Successful responses are wrapped in a data envelope:

{ "data": { "id": "task_6a2918cff58b0a1d387866ee" } }

List endpoints add a pagination object:

{
"data": [ /* … */ ],
"pagination": { "next_cursor": "", "has_more": true }
}

Errors use a separate envelope — see Errors.

List endpoints are cursor-paginated. Pass the next_cursor from the previous response to fetch the next page; has_more tells you when to stop. Treat the cursor as opaque.

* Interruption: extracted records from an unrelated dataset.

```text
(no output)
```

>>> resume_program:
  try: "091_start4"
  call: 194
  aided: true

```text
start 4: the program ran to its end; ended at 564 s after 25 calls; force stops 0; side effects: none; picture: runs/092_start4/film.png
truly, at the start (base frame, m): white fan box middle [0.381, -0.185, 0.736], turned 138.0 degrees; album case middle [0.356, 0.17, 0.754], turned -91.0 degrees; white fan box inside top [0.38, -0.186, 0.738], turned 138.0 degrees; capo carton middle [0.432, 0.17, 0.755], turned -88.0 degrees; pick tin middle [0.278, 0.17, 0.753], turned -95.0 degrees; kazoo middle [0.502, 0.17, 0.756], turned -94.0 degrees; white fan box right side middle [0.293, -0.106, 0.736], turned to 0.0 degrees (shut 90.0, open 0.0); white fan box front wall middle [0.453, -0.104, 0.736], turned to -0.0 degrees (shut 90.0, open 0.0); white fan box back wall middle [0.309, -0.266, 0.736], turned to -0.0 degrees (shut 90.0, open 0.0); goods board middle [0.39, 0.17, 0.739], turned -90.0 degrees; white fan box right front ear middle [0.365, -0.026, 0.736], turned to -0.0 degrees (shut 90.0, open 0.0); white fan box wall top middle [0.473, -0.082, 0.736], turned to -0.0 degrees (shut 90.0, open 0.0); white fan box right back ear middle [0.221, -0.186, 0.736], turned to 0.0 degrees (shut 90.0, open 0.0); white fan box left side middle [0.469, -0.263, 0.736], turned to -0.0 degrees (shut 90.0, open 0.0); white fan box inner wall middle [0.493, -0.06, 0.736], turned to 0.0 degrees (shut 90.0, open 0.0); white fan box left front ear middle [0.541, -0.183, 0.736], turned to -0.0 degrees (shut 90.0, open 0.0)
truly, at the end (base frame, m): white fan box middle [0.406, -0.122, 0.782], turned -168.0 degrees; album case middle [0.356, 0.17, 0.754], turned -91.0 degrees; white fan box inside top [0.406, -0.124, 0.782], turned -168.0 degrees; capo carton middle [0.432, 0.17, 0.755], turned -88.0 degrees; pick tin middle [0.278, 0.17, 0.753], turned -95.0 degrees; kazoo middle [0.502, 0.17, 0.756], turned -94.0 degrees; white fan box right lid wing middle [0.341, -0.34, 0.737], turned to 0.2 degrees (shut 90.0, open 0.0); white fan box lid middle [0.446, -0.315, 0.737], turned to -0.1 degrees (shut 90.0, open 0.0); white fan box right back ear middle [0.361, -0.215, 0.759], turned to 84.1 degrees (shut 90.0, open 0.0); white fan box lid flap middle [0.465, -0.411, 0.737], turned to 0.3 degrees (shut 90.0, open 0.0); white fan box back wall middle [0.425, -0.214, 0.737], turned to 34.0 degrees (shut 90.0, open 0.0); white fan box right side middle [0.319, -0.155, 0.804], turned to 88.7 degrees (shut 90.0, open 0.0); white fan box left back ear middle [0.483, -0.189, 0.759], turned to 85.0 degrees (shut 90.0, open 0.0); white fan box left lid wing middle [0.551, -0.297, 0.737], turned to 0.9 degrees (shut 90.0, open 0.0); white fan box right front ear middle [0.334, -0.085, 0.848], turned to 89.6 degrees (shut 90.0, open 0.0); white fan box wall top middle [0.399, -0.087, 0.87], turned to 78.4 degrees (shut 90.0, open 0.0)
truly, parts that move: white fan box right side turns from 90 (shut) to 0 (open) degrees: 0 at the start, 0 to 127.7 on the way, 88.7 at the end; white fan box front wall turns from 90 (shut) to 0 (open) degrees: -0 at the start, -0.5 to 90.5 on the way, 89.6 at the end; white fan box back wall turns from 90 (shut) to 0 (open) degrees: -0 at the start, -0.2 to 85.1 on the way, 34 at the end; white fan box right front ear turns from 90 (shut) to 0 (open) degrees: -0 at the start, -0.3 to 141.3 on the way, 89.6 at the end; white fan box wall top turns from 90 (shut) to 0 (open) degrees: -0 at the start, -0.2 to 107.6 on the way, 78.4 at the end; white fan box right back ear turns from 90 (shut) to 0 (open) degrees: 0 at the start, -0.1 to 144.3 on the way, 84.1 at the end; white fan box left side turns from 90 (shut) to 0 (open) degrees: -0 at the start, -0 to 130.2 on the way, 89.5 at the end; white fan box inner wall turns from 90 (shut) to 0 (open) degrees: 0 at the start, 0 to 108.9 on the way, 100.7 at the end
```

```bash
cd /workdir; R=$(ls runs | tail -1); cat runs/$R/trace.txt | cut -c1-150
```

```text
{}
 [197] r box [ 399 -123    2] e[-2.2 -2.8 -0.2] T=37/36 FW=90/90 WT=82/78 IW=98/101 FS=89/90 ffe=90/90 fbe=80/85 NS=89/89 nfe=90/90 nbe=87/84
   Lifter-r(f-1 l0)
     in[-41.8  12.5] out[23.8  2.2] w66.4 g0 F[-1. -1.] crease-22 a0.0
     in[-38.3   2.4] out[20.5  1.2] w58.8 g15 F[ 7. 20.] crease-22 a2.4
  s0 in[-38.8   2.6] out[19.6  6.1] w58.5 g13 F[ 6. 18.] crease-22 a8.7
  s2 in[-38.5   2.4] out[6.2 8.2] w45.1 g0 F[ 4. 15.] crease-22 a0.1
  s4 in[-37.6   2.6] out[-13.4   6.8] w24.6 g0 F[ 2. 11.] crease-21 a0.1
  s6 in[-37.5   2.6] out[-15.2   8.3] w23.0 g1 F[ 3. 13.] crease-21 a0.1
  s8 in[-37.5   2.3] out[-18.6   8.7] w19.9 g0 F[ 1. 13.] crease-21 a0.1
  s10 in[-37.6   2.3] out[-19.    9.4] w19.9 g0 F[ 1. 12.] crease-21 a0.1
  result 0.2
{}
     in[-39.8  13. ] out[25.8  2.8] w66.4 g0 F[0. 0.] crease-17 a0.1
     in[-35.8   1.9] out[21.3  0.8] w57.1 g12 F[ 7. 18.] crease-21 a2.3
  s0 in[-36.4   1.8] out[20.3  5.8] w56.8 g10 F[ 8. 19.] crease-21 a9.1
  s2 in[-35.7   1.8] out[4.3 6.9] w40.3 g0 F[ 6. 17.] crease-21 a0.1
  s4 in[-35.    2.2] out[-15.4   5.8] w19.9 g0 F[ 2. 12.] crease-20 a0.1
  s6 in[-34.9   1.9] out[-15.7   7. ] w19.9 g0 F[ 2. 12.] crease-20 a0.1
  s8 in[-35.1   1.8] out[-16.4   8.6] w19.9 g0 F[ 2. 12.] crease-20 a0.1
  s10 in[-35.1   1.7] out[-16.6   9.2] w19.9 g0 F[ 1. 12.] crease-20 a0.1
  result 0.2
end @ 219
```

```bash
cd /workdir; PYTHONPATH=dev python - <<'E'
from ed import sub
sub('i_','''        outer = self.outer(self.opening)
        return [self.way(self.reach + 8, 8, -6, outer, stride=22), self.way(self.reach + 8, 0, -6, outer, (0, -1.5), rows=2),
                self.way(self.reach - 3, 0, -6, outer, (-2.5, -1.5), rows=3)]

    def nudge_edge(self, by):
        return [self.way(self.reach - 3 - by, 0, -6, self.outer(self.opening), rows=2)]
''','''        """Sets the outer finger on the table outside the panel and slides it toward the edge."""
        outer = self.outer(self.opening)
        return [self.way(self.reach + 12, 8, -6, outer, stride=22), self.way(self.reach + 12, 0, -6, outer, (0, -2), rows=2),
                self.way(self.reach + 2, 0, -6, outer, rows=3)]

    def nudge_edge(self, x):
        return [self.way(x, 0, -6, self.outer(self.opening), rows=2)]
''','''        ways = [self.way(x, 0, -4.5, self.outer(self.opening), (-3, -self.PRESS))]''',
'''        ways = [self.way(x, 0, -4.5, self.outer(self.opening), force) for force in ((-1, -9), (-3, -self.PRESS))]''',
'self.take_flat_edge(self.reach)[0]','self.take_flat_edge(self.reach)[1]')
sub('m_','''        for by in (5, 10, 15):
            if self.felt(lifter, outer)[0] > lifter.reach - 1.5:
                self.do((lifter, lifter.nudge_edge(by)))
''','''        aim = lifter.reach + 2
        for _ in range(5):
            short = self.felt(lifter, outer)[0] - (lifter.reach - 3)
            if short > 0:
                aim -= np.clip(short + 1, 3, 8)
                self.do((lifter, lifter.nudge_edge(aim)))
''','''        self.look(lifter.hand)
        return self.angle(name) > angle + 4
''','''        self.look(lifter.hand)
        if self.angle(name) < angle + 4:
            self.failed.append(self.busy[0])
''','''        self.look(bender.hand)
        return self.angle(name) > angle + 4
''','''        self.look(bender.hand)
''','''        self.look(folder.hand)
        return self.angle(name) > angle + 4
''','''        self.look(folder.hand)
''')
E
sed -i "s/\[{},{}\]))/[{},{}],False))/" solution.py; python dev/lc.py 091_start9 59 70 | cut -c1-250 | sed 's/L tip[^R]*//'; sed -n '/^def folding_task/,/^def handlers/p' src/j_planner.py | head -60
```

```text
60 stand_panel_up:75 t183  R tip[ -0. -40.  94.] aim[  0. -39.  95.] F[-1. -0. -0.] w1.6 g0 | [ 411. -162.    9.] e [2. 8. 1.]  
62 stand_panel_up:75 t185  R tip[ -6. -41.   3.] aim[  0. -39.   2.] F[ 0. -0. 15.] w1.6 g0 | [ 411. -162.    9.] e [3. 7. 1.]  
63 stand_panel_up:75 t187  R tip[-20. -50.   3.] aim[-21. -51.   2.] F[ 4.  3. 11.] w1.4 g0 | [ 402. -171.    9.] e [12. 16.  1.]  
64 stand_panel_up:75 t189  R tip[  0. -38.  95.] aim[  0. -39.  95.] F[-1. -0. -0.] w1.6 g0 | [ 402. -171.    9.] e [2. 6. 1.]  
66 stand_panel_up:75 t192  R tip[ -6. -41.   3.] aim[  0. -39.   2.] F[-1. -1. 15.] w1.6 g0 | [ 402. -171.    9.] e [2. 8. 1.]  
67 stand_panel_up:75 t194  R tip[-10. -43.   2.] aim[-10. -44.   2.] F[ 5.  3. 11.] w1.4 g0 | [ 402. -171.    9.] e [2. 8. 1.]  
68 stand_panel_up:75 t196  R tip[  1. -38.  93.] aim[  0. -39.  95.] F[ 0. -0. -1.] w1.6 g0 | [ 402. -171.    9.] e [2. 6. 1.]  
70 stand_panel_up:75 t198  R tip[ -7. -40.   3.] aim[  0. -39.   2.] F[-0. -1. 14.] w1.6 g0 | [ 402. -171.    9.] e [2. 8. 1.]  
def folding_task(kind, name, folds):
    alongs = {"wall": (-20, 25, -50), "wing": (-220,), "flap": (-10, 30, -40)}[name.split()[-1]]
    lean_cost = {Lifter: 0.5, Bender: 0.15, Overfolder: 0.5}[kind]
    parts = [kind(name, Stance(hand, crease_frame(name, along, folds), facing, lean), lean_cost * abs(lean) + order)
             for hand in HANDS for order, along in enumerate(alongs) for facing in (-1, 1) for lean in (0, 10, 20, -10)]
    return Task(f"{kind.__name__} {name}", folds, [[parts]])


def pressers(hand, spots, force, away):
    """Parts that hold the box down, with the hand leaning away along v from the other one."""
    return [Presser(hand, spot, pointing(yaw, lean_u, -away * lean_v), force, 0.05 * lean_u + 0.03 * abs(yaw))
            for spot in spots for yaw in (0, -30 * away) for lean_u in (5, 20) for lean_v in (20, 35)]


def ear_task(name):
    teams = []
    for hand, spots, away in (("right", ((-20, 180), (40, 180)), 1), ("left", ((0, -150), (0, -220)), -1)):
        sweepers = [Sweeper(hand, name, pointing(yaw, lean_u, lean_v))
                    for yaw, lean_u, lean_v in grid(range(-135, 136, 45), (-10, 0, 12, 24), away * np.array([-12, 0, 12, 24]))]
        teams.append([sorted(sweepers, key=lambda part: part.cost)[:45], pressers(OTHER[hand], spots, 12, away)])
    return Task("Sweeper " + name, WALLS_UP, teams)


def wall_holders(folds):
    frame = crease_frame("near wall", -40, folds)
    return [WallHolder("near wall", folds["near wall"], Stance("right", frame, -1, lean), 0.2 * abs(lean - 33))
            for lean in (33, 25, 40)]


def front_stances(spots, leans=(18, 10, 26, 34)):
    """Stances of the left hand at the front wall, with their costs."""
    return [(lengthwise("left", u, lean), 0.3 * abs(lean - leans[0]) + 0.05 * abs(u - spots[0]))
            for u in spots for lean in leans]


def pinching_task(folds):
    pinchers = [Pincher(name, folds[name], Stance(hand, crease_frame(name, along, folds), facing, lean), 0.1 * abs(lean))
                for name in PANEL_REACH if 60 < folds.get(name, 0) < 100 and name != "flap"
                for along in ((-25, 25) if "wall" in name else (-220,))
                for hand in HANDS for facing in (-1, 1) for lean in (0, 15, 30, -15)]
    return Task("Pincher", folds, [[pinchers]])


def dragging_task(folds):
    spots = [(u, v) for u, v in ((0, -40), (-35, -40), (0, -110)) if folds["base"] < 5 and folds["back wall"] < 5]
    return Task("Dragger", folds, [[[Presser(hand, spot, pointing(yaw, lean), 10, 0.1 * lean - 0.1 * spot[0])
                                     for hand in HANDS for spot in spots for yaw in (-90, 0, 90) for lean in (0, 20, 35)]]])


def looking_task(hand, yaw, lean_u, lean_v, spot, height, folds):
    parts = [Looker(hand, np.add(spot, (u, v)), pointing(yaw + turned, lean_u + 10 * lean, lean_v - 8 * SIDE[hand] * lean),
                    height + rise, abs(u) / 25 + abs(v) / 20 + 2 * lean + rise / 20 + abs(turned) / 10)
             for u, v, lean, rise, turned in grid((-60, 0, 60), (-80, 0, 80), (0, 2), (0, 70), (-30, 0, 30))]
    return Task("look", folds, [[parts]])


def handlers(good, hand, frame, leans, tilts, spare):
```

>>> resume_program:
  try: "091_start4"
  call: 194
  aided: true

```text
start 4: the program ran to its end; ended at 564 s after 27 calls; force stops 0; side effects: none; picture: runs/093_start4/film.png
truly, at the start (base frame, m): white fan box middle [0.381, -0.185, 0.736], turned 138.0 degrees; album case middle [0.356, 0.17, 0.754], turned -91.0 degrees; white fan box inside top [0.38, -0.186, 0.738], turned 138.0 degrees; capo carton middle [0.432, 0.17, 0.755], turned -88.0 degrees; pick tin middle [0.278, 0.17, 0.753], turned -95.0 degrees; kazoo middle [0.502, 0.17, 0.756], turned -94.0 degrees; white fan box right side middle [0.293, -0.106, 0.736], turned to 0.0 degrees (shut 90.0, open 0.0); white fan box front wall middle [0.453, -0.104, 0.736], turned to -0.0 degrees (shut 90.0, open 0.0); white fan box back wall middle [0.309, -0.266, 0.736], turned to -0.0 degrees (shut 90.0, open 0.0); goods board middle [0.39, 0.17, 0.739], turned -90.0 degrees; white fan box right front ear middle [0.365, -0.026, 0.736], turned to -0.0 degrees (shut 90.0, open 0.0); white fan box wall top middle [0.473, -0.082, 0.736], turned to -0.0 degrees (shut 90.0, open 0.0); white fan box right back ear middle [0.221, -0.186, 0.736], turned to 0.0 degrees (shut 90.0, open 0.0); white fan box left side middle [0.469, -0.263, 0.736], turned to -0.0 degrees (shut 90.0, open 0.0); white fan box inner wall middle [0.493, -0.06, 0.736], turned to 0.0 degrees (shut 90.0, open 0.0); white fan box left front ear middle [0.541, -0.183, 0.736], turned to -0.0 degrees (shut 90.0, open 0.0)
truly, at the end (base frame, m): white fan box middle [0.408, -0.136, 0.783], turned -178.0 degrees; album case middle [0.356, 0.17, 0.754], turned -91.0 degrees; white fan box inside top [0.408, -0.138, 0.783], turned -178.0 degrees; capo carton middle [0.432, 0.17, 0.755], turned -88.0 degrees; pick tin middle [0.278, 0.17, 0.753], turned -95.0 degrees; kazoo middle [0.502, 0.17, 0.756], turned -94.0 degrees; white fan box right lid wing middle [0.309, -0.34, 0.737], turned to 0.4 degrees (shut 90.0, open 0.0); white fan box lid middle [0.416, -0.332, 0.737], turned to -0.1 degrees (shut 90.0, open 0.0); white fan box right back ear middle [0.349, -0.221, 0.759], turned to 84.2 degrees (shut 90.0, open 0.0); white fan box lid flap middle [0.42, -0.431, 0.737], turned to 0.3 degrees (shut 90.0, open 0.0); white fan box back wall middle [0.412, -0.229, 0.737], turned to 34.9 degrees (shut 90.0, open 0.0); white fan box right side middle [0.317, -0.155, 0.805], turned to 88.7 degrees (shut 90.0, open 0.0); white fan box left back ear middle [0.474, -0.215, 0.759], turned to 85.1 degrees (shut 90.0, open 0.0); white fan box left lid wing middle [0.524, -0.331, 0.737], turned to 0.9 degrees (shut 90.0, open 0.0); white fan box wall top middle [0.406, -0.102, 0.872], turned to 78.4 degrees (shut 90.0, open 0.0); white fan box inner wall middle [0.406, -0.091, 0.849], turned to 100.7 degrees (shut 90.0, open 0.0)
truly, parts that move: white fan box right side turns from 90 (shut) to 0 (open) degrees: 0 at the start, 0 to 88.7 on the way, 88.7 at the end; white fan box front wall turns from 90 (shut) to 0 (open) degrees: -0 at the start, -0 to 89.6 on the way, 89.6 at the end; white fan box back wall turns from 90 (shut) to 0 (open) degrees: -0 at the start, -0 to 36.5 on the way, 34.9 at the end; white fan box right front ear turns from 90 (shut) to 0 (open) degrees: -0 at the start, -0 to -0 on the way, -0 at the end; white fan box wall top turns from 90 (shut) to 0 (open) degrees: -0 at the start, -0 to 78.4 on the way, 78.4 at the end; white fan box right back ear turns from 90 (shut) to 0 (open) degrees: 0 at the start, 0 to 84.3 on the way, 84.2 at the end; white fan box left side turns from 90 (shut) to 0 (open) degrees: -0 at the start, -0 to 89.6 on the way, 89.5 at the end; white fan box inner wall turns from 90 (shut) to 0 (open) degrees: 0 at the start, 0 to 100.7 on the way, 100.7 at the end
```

POST requests (creates) accept an Idempotency-Key header. Send a unique key (up to 255 characters — a UUID works well) so a retried request can’t create a duplicate:

Terminal window
curl -X POST https://api.bordio.com/public/v1/tasks \
-H "Authorization: Bearer brd_sk_live_..." \
-H "Idempotency-Key: 6a2918cf-f58b-0a1d-3878-66ee00000001" \
-H "Content-Type: application/json" \
-d '{ "title": "New task" }'

How it behaves:

  • Same key, same body → the original result is replayed; nothing new is created.
  • Same key, different body409 conflict_error (already_exists).
  • Same key while the first request is still in flight409 conflict_error — retry once the first one finishes.
  • Keys are remembered for 24 hours, then expire — reusing a key after that is treated as a brand-new request.
  • A key is scoped to its endpoint (and workspace): the same key on a different endpoint is independent.
  • Only POST is idempotent via this header. PATCH/DELETE are not — a PATCH is naturally safe to repeat, since it sets fields to the values you send.